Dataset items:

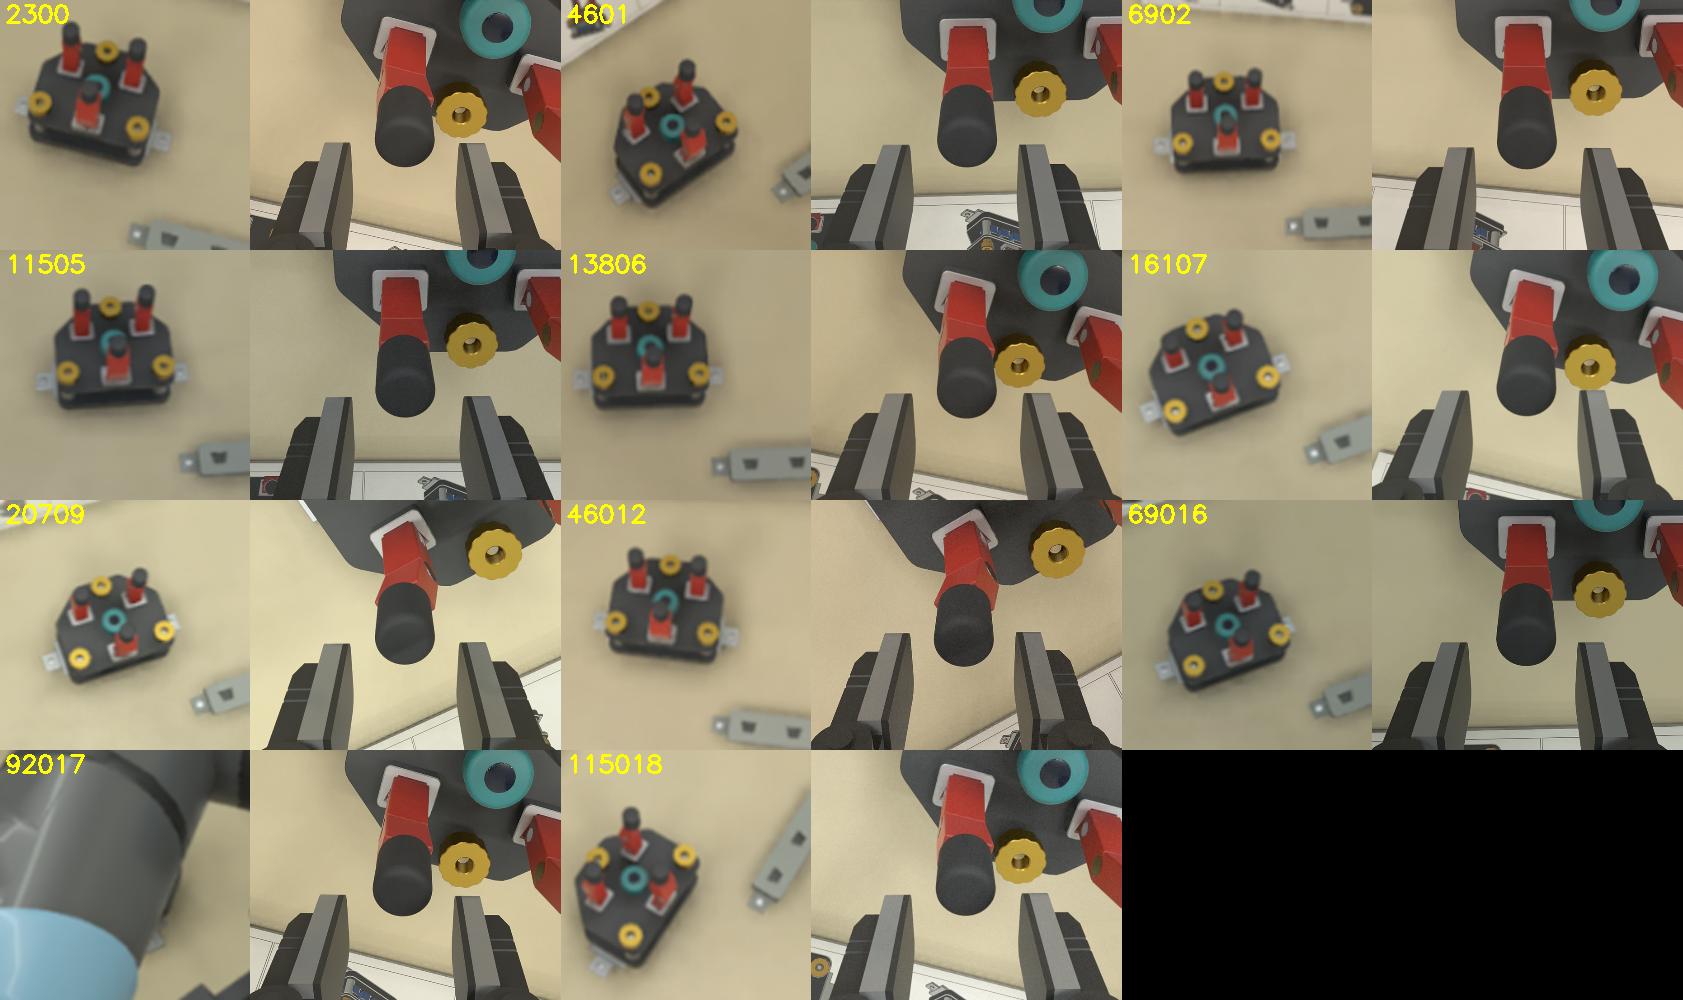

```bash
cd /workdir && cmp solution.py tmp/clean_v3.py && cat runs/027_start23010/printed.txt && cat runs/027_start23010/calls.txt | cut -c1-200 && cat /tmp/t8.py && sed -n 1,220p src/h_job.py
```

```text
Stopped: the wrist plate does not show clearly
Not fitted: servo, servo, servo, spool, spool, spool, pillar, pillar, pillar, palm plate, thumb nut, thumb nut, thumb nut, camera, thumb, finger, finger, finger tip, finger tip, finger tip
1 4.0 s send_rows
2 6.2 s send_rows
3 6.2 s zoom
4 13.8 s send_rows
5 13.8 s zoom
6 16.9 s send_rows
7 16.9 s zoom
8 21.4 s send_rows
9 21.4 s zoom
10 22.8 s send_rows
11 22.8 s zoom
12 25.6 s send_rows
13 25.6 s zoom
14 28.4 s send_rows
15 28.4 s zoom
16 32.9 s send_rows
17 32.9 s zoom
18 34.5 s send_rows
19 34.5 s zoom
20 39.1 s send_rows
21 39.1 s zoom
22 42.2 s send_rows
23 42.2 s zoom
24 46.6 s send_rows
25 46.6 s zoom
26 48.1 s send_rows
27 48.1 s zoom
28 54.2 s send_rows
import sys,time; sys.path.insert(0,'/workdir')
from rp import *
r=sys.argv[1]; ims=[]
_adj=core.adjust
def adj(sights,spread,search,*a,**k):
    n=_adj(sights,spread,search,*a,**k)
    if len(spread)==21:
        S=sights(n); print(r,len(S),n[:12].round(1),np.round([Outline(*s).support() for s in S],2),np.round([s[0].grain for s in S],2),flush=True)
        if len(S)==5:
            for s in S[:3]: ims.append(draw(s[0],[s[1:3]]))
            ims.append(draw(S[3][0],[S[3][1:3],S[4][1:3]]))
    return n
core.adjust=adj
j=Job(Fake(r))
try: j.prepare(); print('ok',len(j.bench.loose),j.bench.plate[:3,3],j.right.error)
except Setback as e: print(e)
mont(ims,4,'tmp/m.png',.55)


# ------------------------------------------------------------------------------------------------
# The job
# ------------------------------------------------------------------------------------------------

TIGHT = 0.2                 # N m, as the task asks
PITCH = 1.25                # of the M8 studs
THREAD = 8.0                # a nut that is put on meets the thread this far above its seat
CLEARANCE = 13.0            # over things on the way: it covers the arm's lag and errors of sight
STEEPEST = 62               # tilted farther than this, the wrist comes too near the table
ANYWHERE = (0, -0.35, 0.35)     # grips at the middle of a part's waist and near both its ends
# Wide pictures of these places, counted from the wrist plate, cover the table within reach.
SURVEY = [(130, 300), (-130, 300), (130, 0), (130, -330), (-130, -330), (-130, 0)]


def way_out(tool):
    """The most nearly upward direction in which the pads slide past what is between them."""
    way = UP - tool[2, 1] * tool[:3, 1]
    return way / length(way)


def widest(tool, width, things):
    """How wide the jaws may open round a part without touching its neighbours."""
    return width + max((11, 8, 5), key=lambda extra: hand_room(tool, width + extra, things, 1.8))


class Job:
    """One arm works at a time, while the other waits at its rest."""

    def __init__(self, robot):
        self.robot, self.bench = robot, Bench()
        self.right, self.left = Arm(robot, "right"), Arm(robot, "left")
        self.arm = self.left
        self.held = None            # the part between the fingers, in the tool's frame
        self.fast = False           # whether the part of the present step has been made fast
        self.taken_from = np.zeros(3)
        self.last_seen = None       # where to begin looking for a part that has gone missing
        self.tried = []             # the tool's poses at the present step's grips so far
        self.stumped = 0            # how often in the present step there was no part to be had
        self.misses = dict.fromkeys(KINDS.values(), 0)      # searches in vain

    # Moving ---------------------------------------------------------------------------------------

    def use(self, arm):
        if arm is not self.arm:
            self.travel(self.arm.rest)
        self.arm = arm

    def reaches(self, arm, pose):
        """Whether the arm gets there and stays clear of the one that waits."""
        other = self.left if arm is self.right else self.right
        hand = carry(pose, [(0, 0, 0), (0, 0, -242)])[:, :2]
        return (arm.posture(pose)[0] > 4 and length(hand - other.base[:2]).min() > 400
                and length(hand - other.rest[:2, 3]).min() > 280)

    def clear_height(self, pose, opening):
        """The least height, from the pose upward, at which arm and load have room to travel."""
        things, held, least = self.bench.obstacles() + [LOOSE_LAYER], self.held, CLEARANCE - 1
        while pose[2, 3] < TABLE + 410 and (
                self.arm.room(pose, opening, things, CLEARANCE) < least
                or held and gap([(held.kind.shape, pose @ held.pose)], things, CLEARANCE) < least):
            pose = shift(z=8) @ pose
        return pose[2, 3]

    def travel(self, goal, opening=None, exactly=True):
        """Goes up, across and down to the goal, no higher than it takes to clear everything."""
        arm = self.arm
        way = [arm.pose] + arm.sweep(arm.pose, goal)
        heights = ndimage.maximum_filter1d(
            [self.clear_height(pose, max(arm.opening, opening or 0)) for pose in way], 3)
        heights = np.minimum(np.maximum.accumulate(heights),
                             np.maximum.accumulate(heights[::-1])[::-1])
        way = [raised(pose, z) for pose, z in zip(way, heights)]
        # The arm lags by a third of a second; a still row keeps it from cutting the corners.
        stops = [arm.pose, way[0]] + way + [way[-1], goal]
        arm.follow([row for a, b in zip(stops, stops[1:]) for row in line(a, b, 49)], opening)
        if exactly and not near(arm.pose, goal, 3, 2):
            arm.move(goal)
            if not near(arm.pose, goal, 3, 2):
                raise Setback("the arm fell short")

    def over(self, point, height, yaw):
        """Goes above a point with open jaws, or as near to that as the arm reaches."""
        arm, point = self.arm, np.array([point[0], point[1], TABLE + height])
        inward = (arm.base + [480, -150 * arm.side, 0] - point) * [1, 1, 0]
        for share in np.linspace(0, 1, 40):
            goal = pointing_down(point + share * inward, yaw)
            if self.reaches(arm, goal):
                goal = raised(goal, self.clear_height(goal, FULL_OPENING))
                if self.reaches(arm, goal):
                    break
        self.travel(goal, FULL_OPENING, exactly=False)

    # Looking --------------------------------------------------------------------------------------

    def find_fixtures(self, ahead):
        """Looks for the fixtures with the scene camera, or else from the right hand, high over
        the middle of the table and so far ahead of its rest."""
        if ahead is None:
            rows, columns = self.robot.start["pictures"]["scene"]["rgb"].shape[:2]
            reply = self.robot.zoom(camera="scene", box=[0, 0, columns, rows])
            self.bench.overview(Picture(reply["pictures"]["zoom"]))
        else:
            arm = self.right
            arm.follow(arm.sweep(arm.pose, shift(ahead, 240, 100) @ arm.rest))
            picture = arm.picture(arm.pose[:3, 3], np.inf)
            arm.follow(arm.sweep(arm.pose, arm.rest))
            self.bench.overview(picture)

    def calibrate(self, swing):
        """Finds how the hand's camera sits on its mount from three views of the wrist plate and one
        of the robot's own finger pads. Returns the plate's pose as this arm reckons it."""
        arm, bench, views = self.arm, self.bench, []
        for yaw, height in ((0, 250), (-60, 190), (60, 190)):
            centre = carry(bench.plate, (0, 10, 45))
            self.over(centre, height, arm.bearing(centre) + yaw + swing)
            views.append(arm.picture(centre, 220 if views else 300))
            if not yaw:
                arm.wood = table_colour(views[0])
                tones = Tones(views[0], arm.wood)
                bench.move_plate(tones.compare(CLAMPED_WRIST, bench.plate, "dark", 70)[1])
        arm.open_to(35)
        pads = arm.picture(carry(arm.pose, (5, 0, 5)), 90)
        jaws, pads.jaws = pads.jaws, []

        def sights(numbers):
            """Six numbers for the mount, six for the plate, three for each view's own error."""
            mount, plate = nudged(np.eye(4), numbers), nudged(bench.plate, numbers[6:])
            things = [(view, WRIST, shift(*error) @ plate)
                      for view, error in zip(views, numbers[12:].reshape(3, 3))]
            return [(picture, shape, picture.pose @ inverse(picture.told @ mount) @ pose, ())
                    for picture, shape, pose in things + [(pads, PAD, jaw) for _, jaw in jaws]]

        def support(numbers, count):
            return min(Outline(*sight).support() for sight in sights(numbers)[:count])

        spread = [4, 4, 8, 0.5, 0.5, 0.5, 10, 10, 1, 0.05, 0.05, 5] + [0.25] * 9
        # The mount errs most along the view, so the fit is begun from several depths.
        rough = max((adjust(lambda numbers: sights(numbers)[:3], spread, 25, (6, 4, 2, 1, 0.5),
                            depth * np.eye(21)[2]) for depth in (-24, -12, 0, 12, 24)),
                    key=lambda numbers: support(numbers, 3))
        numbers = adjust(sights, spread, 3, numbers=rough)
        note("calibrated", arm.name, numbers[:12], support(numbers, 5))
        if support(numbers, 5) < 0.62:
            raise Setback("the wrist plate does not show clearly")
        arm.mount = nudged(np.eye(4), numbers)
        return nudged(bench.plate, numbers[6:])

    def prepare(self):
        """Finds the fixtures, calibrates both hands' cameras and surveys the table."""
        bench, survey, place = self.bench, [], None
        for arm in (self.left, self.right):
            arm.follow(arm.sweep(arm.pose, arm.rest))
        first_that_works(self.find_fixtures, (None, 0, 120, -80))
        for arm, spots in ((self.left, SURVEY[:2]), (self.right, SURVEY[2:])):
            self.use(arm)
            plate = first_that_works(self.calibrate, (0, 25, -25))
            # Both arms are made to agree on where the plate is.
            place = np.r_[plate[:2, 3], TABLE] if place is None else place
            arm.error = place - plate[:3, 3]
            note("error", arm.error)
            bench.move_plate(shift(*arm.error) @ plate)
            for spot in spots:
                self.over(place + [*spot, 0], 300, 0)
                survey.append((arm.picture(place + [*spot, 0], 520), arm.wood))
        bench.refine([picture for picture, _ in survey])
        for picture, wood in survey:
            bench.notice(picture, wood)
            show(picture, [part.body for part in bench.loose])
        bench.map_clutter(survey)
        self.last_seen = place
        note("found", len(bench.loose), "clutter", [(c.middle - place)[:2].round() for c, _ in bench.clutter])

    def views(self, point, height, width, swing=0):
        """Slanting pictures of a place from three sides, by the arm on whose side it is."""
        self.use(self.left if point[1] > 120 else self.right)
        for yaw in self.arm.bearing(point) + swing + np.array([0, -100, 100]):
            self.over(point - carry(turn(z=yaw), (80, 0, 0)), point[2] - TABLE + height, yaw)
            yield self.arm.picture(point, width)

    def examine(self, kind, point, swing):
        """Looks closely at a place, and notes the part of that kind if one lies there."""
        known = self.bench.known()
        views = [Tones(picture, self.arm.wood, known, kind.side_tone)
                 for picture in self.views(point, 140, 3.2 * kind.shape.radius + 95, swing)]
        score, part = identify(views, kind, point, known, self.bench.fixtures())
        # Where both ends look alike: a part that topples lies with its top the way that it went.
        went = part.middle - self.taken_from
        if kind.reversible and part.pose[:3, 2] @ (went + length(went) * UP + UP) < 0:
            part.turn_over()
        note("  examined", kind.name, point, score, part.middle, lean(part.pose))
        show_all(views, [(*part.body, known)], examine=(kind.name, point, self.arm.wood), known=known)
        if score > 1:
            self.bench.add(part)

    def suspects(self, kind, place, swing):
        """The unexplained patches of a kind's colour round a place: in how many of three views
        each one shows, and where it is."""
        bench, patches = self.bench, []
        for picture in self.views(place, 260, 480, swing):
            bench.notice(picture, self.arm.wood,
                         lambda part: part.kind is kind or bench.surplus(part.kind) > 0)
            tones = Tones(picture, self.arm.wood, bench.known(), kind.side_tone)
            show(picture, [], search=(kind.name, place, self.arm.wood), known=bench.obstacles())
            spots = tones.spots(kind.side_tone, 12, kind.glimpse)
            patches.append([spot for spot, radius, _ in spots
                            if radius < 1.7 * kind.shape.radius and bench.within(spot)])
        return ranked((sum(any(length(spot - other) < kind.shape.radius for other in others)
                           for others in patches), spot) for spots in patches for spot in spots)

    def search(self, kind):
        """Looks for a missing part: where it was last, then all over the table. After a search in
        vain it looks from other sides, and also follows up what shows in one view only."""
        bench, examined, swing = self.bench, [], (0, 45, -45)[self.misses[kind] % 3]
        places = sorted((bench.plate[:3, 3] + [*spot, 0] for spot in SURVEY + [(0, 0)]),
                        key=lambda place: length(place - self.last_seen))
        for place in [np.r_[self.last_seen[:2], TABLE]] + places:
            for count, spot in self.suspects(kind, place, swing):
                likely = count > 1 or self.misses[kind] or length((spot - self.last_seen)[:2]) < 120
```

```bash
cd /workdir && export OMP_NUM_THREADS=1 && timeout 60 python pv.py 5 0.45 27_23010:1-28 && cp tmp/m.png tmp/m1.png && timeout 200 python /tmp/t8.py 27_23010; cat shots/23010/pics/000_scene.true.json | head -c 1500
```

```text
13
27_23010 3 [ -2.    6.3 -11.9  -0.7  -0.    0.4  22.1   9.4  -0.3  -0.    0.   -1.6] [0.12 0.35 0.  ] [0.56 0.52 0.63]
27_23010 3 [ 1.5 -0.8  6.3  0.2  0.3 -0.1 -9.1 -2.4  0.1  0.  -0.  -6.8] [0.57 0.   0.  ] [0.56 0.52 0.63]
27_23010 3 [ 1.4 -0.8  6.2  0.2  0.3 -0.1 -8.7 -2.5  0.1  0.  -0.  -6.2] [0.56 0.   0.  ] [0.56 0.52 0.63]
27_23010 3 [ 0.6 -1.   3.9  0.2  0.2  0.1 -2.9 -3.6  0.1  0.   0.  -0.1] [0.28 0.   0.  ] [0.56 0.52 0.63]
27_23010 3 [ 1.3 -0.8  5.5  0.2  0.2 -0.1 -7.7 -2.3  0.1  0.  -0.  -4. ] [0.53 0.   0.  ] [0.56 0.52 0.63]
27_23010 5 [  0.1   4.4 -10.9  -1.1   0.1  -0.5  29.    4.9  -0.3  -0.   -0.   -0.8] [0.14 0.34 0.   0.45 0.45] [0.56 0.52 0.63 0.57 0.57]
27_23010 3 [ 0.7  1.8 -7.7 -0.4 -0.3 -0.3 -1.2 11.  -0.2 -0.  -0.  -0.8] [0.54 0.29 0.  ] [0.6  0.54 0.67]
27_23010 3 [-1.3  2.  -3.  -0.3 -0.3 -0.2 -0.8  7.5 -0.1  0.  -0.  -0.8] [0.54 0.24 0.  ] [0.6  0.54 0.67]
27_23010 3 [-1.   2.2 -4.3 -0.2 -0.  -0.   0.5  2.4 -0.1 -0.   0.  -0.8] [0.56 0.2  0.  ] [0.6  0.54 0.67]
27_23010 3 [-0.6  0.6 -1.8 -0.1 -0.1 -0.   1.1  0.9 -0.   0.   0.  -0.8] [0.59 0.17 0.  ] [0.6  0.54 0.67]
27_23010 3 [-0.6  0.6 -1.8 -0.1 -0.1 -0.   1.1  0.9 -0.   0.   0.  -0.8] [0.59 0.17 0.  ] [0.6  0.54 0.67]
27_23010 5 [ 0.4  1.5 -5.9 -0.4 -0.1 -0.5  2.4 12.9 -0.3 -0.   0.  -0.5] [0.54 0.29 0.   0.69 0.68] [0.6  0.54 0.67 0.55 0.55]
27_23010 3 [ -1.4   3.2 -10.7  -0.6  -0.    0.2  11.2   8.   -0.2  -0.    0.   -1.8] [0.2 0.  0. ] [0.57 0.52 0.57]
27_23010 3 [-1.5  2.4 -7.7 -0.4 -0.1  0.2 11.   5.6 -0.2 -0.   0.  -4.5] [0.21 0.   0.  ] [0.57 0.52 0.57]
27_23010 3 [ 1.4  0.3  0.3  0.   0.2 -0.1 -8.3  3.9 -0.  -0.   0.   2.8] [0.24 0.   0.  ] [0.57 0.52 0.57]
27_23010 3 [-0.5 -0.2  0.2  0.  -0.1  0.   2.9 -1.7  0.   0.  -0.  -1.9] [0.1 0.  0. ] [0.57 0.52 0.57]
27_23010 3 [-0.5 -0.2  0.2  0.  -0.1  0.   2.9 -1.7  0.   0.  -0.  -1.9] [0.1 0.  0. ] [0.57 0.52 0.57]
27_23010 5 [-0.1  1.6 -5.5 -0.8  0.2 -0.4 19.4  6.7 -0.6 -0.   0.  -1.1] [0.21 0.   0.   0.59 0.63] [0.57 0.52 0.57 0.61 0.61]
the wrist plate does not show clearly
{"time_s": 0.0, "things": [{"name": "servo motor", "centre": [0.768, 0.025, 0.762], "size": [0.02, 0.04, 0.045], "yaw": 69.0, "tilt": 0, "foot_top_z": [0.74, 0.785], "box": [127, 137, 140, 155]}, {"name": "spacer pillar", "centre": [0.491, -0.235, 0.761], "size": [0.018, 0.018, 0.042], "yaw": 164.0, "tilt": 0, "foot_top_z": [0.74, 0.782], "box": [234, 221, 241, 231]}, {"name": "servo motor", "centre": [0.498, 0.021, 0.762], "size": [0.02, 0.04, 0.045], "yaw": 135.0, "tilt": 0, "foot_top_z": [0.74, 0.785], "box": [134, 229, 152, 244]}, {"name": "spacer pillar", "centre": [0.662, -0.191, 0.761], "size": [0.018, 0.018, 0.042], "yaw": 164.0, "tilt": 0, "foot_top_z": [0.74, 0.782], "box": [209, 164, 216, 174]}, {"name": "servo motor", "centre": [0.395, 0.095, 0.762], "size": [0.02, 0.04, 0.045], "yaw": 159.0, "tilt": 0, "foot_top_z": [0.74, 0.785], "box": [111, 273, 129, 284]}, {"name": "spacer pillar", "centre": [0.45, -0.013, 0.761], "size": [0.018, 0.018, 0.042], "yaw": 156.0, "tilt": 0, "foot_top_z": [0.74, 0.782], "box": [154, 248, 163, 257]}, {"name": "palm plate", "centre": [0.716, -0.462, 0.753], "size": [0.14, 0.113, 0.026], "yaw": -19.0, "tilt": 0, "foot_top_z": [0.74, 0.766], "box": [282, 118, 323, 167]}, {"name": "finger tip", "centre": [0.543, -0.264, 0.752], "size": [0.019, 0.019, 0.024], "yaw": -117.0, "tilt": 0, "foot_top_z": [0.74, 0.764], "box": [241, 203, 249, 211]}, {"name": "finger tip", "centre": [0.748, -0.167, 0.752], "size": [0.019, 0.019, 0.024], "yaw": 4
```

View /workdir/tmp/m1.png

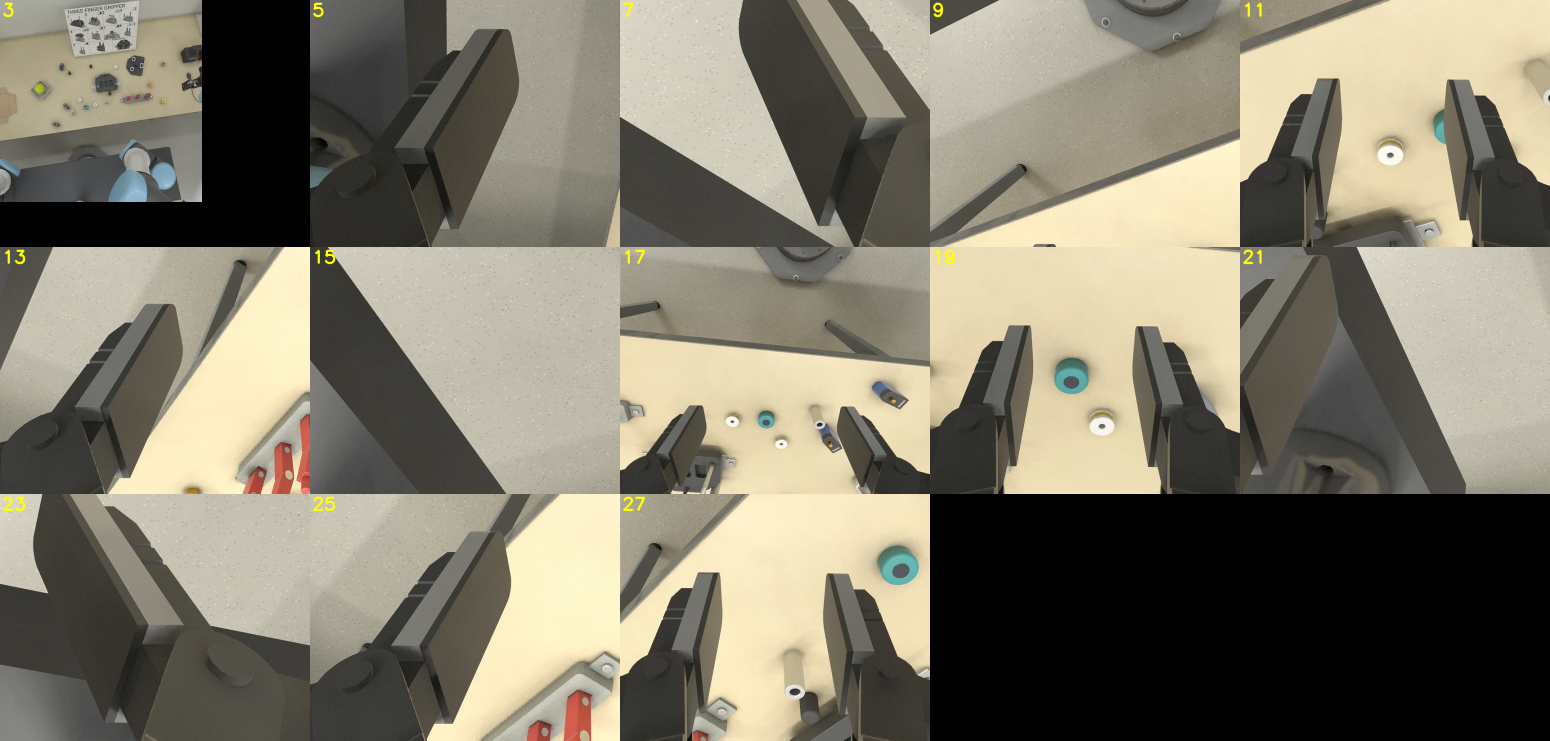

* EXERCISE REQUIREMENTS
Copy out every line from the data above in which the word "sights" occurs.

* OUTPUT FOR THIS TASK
def adj(sights,spread,search,*a,**k):
    n=_adj(sights,spread,search,*a,**k)
        S=sights(n); print(r,len(S),n[:12].round(1),np.round([Outline(*s).support() for s in S],2),np.round([s[0].grain for s in S],2),flush=True)
        def sights(numbers):
            return min(Outline(*sight).support() for sight in sights(numbers)[:count])
        rough = max((adjust(lambda numbers: sights(numbers)[:3], spread, 25, (6, 4, 2, 1, 0.5),
        numbers = adjust(sights, spread, 3, numbers=rough)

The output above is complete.